Das Bemühen um eine konstante Konzentration ist richtig Arbeit. Mit „einfach hinsetzen und nichts tun“ ist es nicht getan. In Folge 3 habe ich ein paar Konzentrationsmethoden beschrieben.
So führt uns andauernde Konzentration hin zur sogenannten Einpünktigkeit. Dabei bleibt die gesamte Aufmerksamkeit über einen längeren Zeitraum (meiner Erfahrung nach mindestens 10 Minuten) aufrecht. Nichts anders hat mehr Raum, alles ist zu einem einzigen Punkt verdichtet und dann, …
Dann geschieht es.

Dhyana

Von einem Moment auf den anderen fällt sämtliche Anstrengung weg. Das Bemühen um Konzentration verschwindet einfach, ist nicht mehr nötig. Es hat seinen Zweck erfüllt und wird nicht mehr benötigt. An seiner Stelle ist plötzlich Raum und Weite, das genaue Gegenteil von Konzentration. Es ist sehr still und da sich die Wahrnehmung verändert hat, scheint die Zeit still zu stehen. Du bist klar und präsent, so, als wärst du gerade innerhalb des Wachseins noch einmal aufgewacht.

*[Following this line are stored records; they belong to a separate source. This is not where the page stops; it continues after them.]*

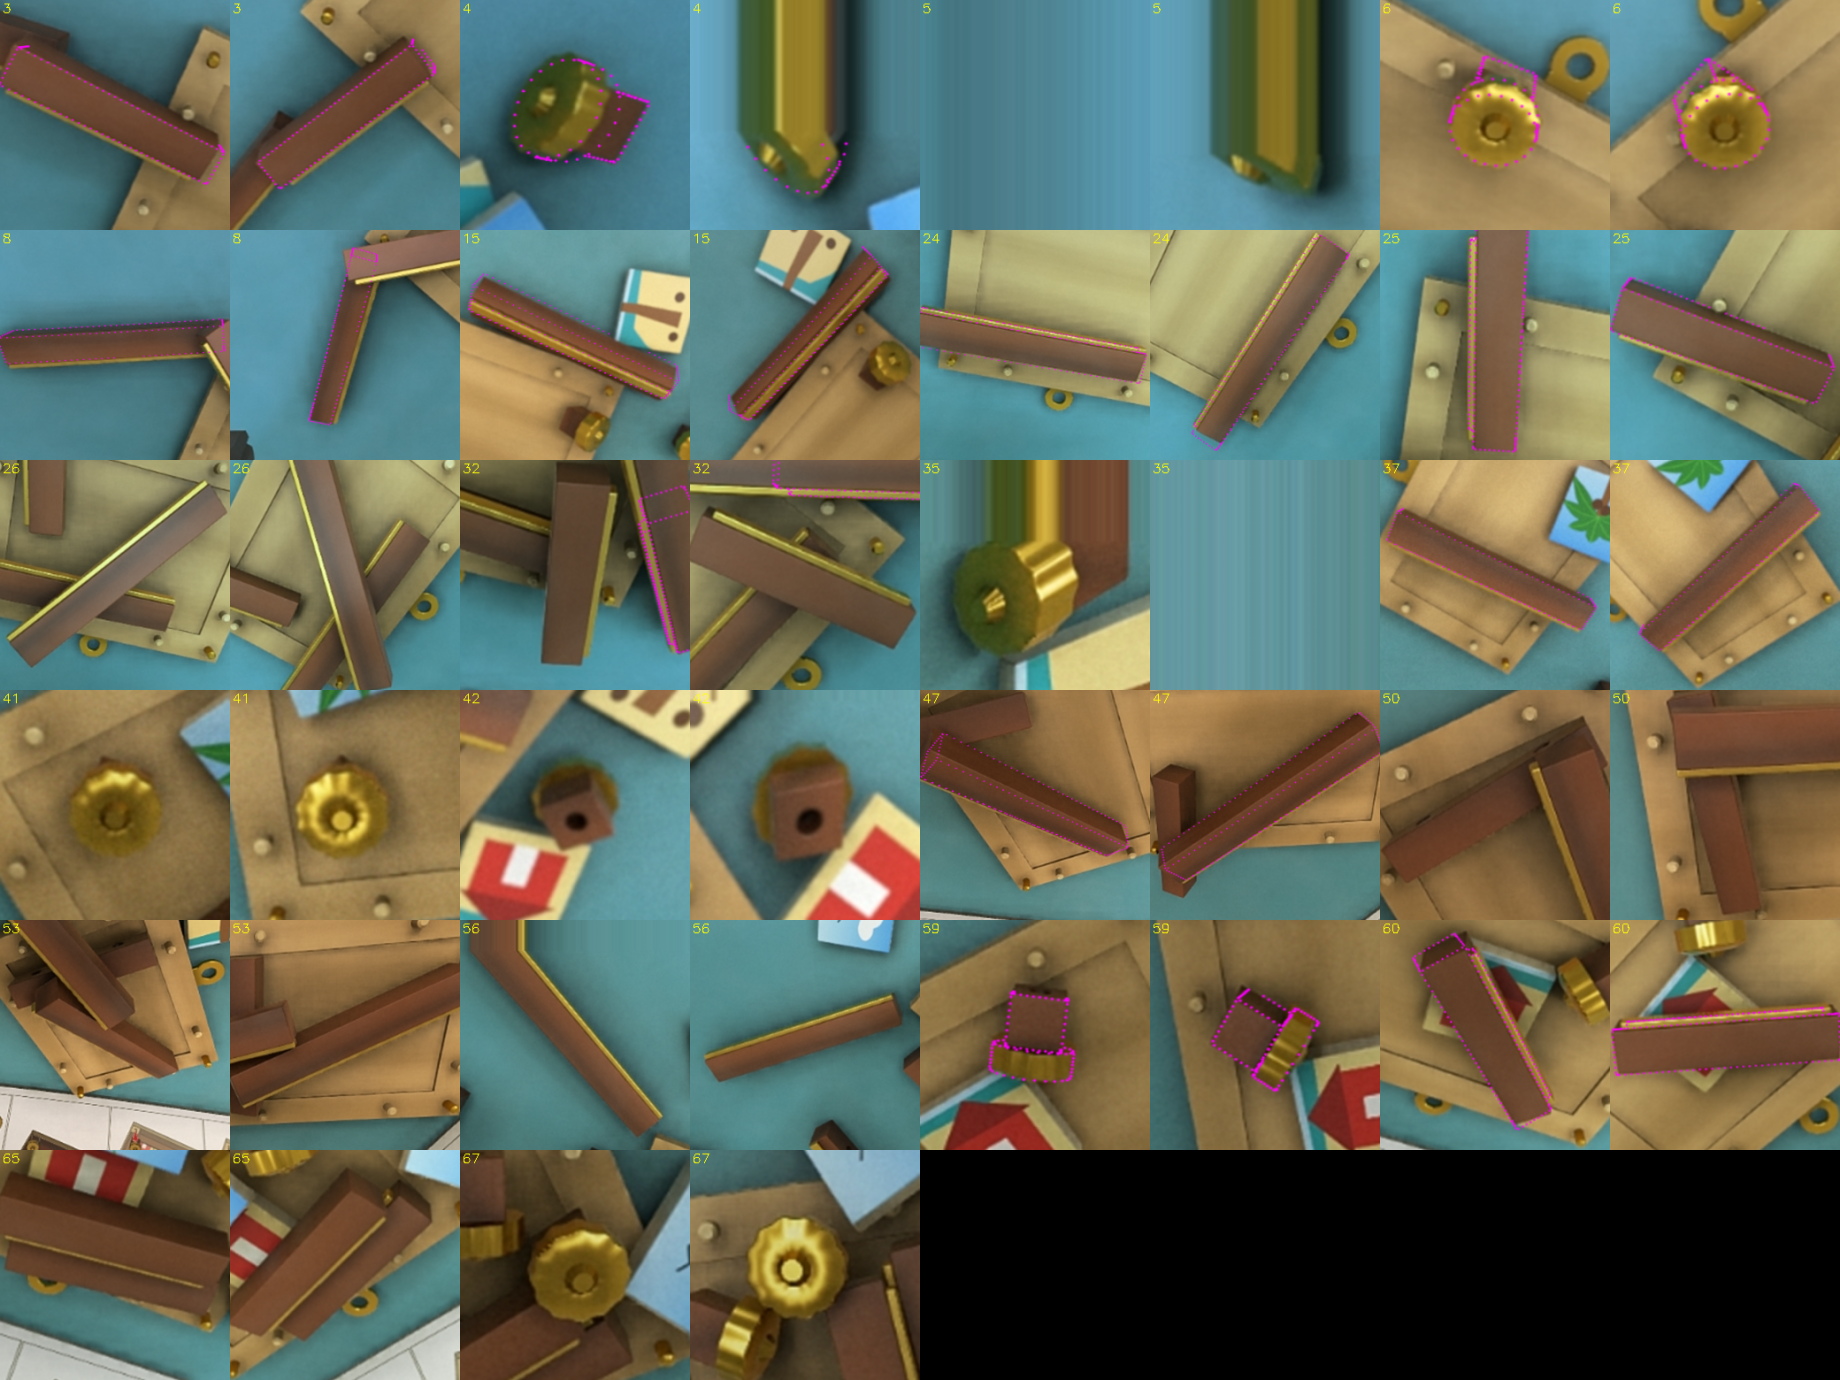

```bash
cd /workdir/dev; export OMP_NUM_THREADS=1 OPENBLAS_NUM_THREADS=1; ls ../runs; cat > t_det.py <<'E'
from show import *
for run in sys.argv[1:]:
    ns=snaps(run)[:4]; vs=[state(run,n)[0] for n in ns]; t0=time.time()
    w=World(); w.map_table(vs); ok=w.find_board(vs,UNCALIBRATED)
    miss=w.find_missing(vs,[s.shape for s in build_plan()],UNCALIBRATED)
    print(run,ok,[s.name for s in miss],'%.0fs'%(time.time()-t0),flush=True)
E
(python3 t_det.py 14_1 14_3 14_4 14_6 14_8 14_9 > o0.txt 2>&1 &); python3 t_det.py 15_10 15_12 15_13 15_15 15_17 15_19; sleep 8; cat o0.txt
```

Dhyana ist die vorletzte der acht Stufen (Ashtanga) des Raja Yoga.
Alle spirituellen Erfahrungen, die mit Wahrnehmungen von Licht, von Klängen, von Gefühlen verbunden sind, sind auf der Dhyana-Ebene angesiedelt. Das Bewusstsein ist erweitert und wir dehnen uns zum Göttlichen hin aus oder umgekehrt, das Göttliche kommt zu uns herab, wir werden zum Kanal dieses Göttlichen und es fließt durch uns hindurch.

Samadhi

Auch Samadhi kann noch unterteilt werden, in Savikalpa- und Nirvikalpasamadhi:
Savikalpa ist schwierig zu übersetzen. Es bedeutet, ich bin noch da und weiß, ich erlebe die Erfahrung der Einheit, es ist jemand da, der diese Erfahrung bewusst wahrnimmt. Aber es sind keine Worte, Bilder, Gefühle mehr da. Hier ist noch Dualitätsbewusstsein vorhanden.

In Nirvikalpa Samadhi ist nur noch Einheit. Nicht mehr, ich habe die Erfahrung der Einheit, sondern es ist einfach nur diese Erfahrung der Einheit da. Es ist die reine Verschmelzung mit allem, die vollkommene Selbstverwirklichung.

Aus diesen Zuständen kommt das intuitive Wissen, und aus dem intuitiven Wissen kommt die Erkenntnis und mit der Erkenntnis auch die Unterscheidung von Wirklichkeit und Wahrheit.

Es ist wichtig, das zu verstehen: Das Höchste ist nicht in Worte zu fassen.

Worte sind nur eine Annäherung, eine Hilfe für uns, selbst den Weg zu gehen, um es selbst zu erleben und zu erfahren. Sobald wir es in Worte fassen, verfärben wir es und machen es zu unserer Wirklichkeit.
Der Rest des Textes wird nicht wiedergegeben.